Monday, January 6, 2020: 10:00 AM
Clinton Room (New York Hilton)
In a crowded church basement in Brooklyn, Jake looked out at a rapt audience and declared, “there are more illicit brothels in New York City than Starbucks.” “Just picture that – picture how often you see a Starbucks walking down the street…and this is where human trafficking is happening. It is ubiquitous and it is in our own backyard.” Jake was speaking at a community information session hosted by Restore NYC, an evangelical, anti-trafficking, social services non-profit organization that exemplifies the abolitionist approach to “ending modern slavery” in the anti-trafficking movement in New York City. While Jake does not have any direct institutional connections to the anti-pornography activists of the 1980s and 1990s who used to declare “there are more adult bookstores in NYC than McDonalds,” his humanitarian project and the moral panic which frames it have been profoundly shaped by the so-called “sex wars” and the contingent alliances between feminist and evangelical activists that these conflicts produced.

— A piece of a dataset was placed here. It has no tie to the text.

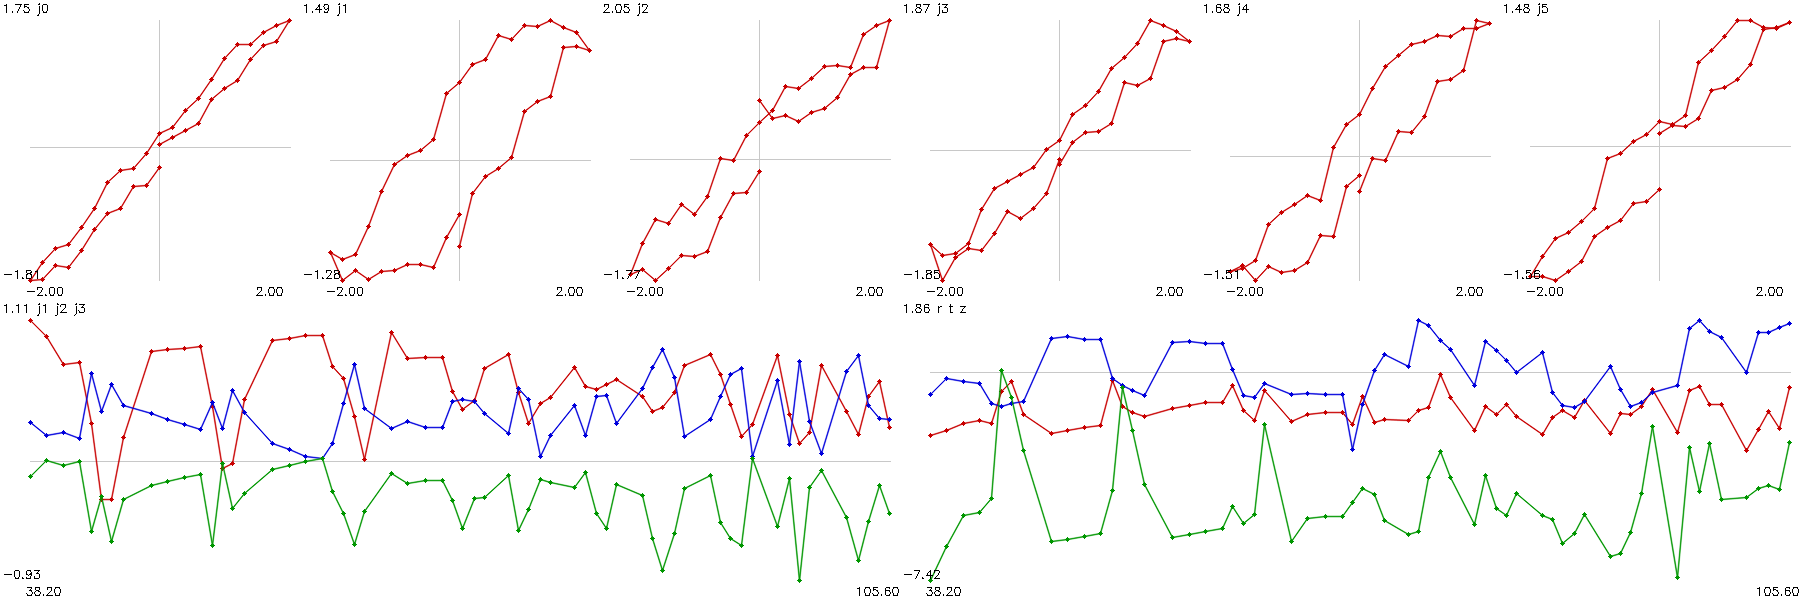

This historical-ethnographic paper considers the afterlives of the “pornography wars” of the 1980s and 1990s in the sensibilities, tactics, rhetoric, and priorities of contemporary anti-sex trafficking “abolitionists.” I contend that my interlocutors draw on this history not only in their framing of “sex trafficking” as a humanitarian problem, but in the way that they imagine and map the urban landscape as the center of a moral crisis. In doing this, I push back against the characterization of conservative evangelicals and anti-porn feminists as “strange bedfellows” and explicate the ideological commitments and institutional connections that continue to make them natural collaborators.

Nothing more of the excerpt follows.